In fact, the Louisiana law has a high probability of ultimately going into effect – and soon. Here’s how it might work in two different scenarios:

  1. The Supreme Court, which shortly will be looking at the official request from the abortionists who lost at the 5th Circuit to take up the constitutional issues involved, might deny that request. In lawyer’s parlance, the Court would “deny cert.” If that happens, which would be in a matter of weeks, the “stay” goes away, the 5th Circuit’s decision upholding the law stands, and the law goes into effect. That’s a victory for women’s health and safety in Louisiana.
  2. If the Court accepts the abortionists’ appeal, i.e. “grants cert,” the Court will probably hear oral arguments sometime next fall or winter, with a decision in the spring. That decision has a high probability of going in favor of the Louisiana law. That’s because Chief Justice Roberts, although he voted with the four liberal justices to grant the temporary stay, previously voted (although in a losing effort) to sustain a similar law in the Hellerstedt case, and is likely to vote the same way again. With Justice Anthony Kennedy now retired (who voted to strike down the Texas law in Hellerstedt) and replaced by Justice Brett Kavanaugh, it looks like there is a high probability of getting five votes in favor of the Louisiana law.

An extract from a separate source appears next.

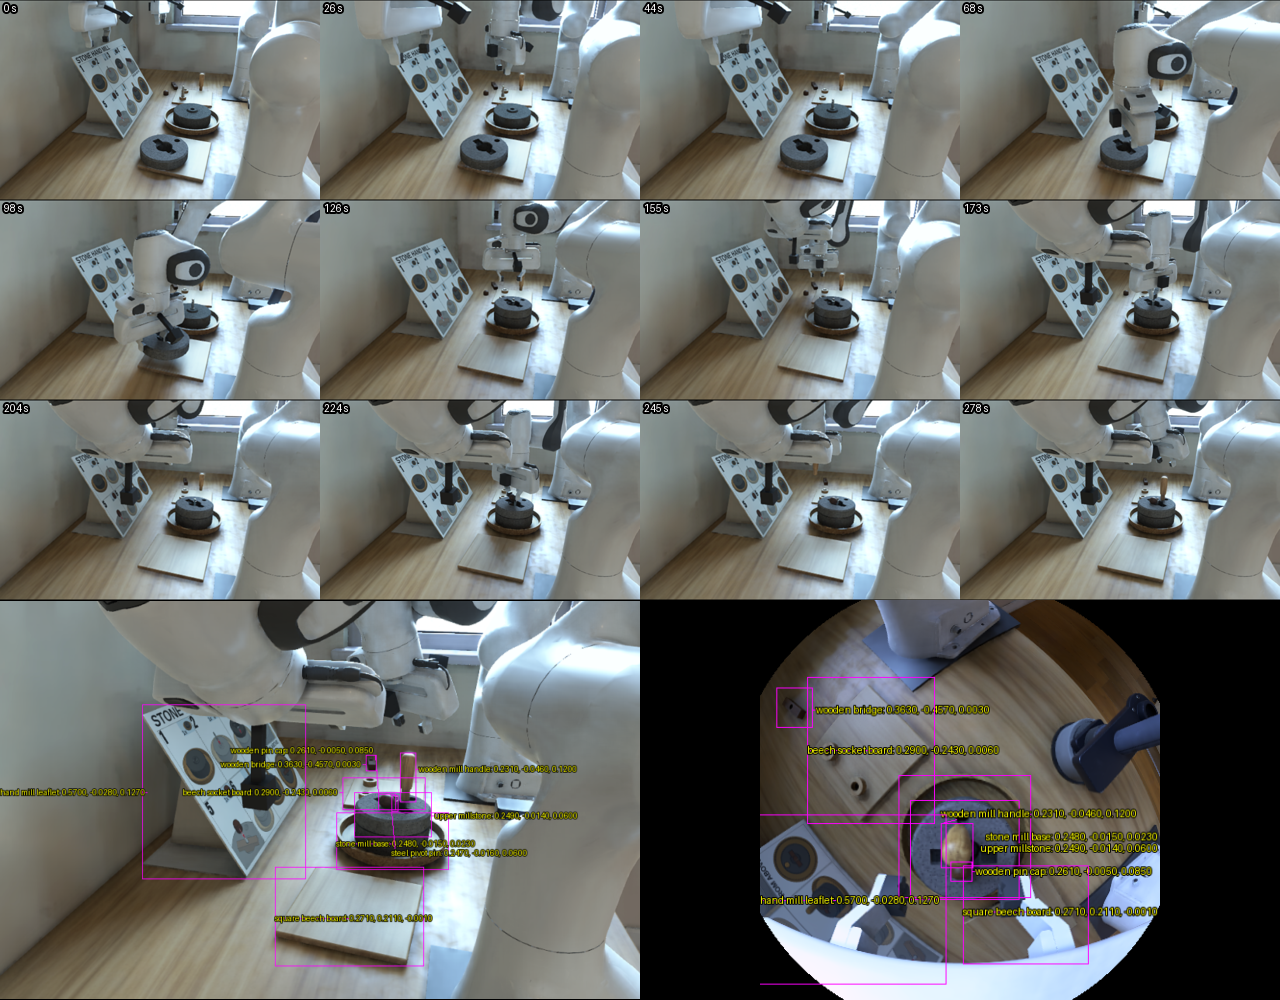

It would have been great if the Supreme Court had denied the stay request. The abortionists involved have already had five years now to seek and obtain hospital admitting privileges – but chose not to – and would still have 45 days after the law goes into effect to obtain such privileges before they are in violation. But temporary stays such as this one, that freeze the status quo while an appellate court hears the issues involved, is such a routine part of the appellate process that the odds were always in favor of the stay being granted.